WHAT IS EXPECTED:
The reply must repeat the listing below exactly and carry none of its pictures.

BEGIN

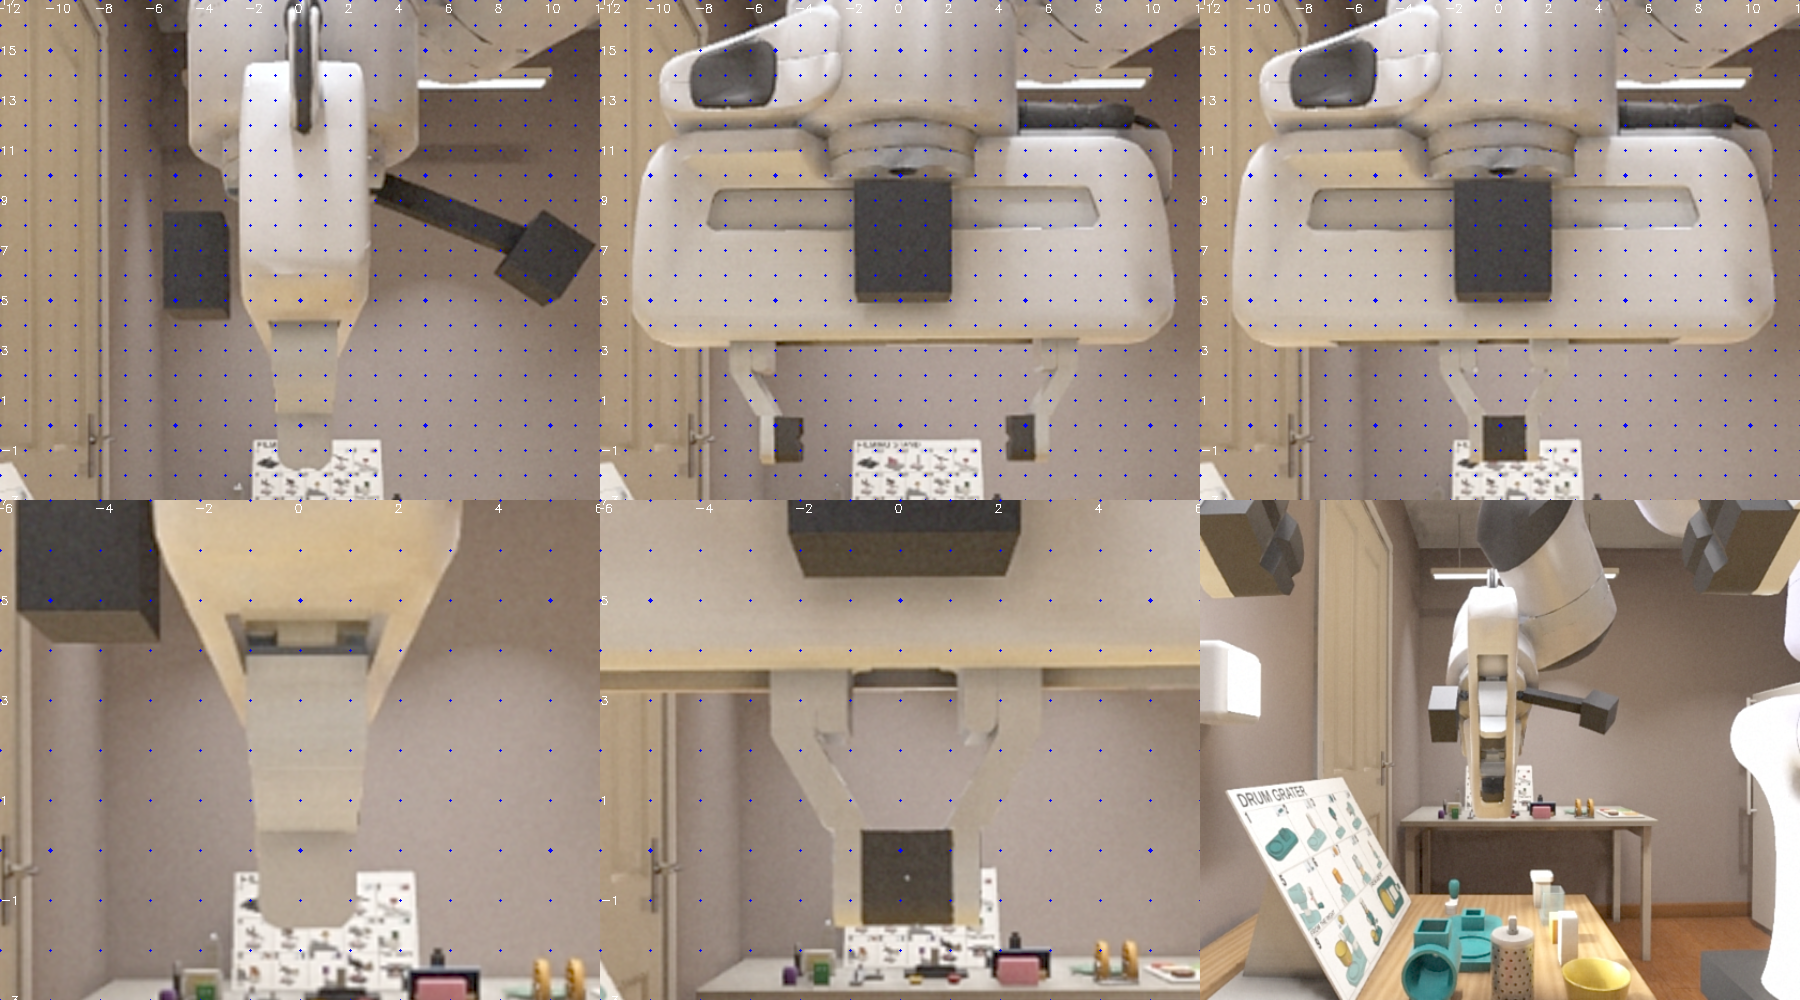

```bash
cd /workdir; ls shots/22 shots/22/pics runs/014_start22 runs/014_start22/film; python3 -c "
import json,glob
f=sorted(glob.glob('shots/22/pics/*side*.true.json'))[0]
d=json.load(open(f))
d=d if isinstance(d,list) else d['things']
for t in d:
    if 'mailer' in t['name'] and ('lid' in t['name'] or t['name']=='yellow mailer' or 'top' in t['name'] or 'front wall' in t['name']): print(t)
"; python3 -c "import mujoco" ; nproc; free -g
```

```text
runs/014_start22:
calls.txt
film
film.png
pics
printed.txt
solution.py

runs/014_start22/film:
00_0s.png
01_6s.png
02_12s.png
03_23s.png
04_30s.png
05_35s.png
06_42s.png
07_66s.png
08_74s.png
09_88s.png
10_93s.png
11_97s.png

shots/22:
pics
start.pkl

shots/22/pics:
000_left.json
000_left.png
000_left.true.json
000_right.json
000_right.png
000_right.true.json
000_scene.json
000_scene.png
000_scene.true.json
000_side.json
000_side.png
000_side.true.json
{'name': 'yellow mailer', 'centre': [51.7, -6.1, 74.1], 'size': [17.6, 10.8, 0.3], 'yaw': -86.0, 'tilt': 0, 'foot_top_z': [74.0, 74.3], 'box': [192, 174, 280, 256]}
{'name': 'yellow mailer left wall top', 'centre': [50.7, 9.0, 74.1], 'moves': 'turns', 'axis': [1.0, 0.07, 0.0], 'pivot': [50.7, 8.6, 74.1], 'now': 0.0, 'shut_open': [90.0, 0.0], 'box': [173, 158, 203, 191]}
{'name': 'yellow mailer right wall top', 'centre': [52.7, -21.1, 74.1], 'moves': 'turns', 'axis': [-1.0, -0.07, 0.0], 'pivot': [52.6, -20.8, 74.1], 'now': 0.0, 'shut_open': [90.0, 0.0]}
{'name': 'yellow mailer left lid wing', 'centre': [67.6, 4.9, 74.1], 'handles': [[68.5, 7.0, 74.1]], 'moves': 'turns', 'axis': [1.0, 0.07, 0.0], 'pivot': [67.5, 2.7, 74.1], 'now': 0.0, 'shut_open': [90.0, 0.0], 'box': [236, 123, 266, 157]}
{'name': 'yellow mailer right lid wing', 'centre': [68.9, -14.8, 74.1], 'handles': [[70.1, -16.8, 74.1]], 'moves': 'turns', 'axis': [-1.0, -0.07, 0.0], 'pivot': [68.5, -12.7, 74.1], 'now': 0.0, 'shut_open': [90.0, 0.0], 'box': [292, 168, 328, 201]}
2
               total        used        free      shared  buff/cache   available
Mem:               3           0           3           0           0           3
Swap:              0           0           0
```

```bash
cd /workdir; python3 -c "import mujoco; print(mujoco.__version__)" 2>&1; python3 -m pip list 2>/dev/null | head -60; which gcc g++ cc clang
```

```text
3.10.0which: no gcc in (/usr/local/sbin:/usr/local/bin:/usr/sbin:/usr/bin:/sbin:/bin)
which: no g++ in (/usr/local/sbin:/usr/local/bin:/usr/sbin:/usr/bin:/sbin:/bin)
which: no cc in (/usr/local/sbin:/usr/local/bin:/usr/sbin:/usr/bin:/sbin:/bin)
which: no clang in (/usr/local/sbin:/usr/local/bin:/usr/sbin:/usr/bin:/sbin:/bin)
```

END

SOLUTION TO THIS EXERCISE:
```bash
cd /workdir; ls shots/22 shots/22/pics runs/014_start22 runs/014_start22/film; python3 -c "
import json,glob
f=sorted(glob.glob('shots/22/pics/*side*.true.json'))[0]
d=json.load(open(f))
d=d if isinstance(d,list) else d['things']
for t in d:
    if 'mailer' in t['name'] and ('lid' in t['name'] or t['name']=='yellow mailer' or 'top' in t['name'] or 'front wall' in t['name']): print(t)
"; python3 -c "import mujoco" ; nproc; free -g
```

```text
runs/014_start22:
calls.txt
film
film.png
pics
printed.txt
solution.py

runs/014_start22/film:
00_0s.png
01_6s.png
02_12s.png
03_23s.png
04_30s.png
05_35s.png
06_42s.png
07_66s.png
08_74s.png
09_88s.png
10_93s.png
11_97s.png

shots/22:
pics
start.pkl

shots/22/pics:
000_left.json
000_left.png
000_left.true.json
000_right.json
000_right.png
000_right.true.json
000_scene.json
000_scene.png
000_scene.true.json
000_side.json
000_side.png
000_side.true.json
{'name': 'yellow mailer', 'centre': [51.7, -6.1, 74.1], 'size': [17.6, 10.8, 0.3], 'yaw': -86.0, 'tilt': 0, 'foot_top_z': [74.0, 74.3], 'box': [192, 174, 280, 256]}
{'name': 'yellow mailer left wall top', 'centre': [50.7, 9.0, 74.1], 'moves': 'turns', 'axis': [1.0, 0.07, 0.0], 'pivot': [50.7, 8.6, 74.1], 'now': 0.0, 'shut_open': [90.0, 0.0], 'box': [173, 158, 203, 191]}
{'name': 'yellow mailer right wall top', 'centre': [52.7, -21.1, 74.1], 'moves': 'turns', 'axis': [-1.0, -0.07, 0.0], 'pivot': [52.6, -20.8, 74.1], 'now': 0.0, 'shut_open': [90.0, 0.0]}
{'name': 'yellow mailer left lid wing', 'centre': [67.6, 4.9, 74.1], 'handles': [[68.5, 7.0, 74.1]], 'moves': 'turns', 'axis': [1.0, 0.07, 0.0], 'pivot': [67.5, 2.7, 74.1], 'now': 0.0, 'shut_open': [90.0, 0.0], 'box': [236, 123, 266, 157]}
{'name': 'yellow mailer right lid wing', 'centre': [68.9, -14.8, 74.1], 'handles': [[70.1, -16.8, 74.1]], 'moves': 'turns', 'axis': [-1.0, -0.07, 0.0], 'pivot': [68.5, -12.7, 74.1], 'now': 0.0, 'shut_open': [90.0, 0.0], 'box': [292, 168, 328, 201]}
2
               total        used        free      shared  buff/cache   available
Mem:               3           0           3           0           0           3
Swap:              0           0           0
```

```bash
cd /workdir; python3 -c "import mujoco; print(mujoco.__version__)" 2>&1; python3 -m pip list 2>/dev/null | head -60; which gcc g++ cc clang
```

```text
3.10.0which: no gcc in (/usr/local/sbin:/usr/local/bin:/usr/sbin:/usr/bin:/sbin:/bin)
which: no g++ in (/usr/local/sbin:/usr/local/bin:/usr/sbin:/usr/bin:/sbin:/bin)
which: no cc in (/usr/local/sbin:/usr/local/bin:/usr/sbin:/usr/bin:/sbin:/bin)
which: no clang in (/usr/local/sbin:/usr/local/bin:/usr/sbin:/usr/bin:/sbin:/bin)
```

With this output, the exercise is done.